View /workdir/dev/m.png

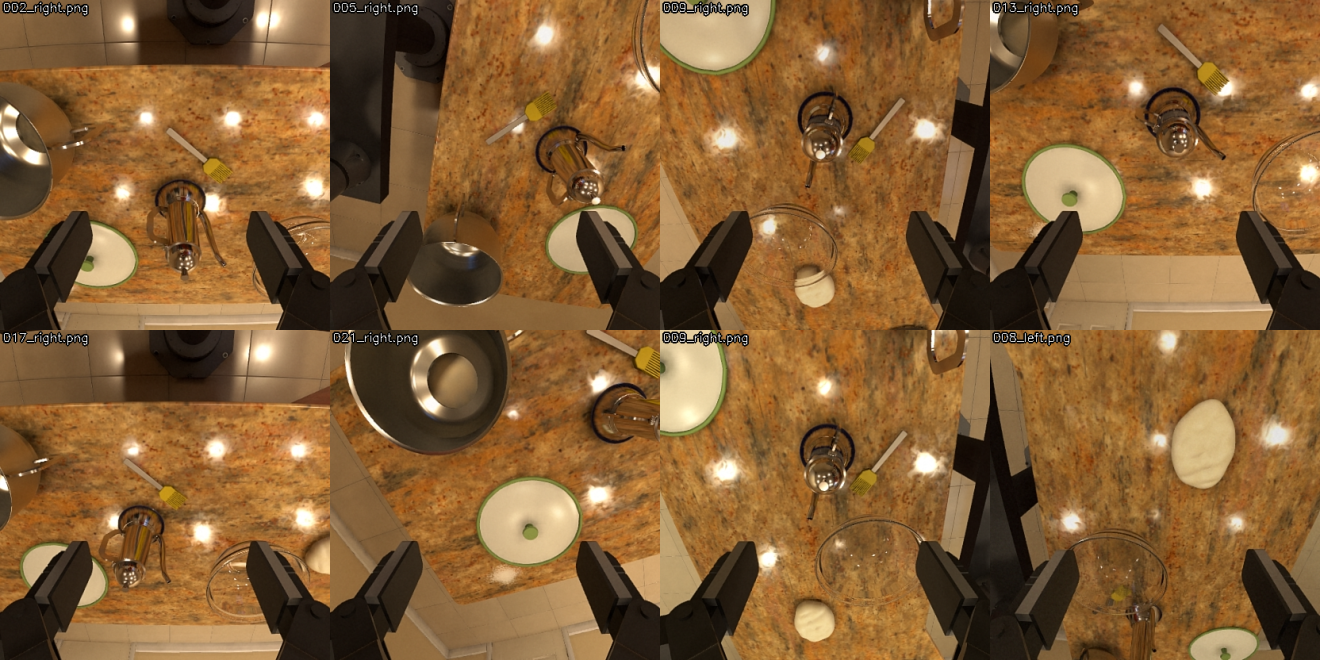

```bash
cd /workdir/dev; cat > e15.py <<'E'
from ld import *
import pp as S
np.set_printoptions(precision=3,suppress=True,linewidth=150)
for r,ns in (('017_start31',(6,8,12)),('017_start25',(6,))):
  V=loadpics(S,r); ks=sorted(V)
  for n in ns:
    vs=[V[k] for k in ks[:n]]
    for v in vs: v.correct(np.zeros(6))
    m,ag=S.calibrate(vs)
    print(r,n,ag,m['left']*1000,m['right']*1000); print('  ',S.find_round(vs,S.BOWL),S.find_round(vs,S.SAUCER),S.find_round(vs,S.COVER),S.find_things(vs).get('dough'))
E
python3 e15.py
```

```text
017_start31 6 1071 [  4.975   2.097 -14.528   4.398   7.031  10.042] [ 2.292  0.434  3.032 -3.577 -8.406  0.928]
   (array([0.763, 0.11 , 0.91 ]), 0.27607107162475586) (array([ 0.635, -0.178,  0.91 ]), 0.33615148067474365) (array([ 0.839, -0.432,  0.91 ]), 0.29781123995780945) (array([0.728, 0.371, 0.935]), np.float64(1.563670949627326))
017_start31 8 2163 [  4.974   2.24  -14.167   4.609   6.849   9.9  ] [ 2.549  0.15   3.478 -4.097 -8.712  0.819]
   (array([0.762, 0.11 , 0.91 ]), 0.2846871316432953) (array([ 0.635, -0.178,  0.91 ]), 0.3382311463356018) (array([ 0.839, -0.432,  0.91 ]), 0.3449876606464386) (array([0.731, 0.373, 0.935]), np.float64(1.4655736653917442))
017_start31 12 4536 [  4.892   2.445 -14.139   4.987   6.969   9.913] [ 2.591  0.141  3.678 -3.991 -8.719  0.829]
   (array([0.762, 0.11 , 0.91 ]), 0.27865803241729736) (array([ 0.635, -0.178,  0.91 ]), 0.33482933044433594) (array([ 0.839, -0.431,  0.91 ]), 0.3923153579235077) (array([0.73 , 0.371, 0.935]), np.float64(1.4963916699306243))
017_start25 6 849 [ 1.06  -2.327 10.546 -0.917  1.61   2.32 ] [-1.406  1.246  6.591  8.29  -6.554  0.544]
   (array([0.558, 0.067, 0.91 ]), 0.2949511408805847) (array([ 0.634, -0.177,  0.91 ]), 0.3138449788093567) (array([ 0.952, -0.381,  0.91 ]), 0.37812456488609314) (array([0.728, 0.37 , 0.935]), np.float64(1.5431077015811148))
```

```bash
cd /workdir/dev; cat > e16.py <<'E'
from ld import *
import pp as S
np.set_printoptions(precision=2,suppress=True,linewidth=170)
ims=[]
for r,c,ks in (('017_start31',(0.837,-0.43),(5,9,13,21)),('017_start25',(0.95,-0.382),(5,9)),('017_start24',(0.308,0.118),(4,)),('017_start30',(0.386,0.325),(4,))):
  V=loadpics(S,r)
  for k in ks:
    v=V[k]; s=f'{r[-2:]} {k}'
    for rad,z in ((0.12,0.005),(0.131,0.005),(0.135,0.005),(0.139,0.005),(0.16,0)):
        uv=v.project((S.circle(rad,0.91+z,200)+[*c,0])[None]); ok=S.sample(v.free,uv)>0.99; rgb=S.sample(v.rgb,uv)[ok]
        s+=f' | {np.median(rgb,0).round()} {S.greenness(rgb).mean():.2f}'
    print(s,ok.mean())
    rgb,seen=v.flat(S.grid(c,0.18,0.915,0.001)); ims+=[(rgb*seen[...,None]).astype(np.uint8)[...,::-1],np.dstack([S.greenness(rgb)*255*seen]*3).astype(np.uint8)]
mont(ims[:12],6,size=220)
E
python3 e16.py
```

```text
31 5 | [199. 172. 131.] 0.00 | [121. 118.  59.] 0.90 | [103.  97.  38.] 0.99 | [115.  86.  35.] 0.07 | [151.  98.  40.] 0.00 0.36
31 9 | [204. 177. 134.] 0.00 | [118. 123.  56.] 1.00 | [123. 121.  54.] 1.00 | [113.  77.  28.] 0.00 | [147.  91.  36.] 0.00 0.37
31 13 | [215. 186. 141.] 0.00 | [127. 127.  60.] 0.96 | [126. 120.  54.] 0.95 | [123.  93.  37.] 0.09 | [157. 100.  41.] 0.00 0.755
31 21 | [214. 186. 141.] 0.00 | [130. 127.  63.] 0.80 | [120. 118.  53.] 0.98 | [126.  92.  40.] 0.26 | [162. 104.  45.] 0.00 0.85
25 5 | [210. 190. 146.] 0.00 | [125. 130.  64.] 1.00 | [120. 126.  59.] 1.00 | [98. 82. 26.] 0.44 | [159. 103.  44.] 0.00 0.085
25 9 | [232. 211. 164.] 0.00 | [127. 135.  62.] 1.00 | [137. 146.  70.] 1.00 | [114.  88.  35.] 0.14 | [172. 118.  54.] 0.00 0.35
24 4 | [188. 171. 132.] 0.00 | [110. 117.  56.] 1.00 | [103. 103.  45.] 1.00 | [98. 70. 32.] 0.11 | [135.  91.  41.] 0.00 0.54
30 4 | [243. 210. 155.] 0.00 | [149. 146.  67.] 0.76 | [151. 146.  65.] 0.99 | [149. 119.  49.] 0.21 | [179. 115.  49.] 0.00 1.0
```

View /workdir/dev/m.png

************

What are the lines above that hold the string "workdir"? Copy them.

View /workdir/dev/m.png
cd /workdir/dev; cat > e15.py <<'E'
cd /workdir/dev; cat > e16.py <<'E'
View /workdir/dev/m.png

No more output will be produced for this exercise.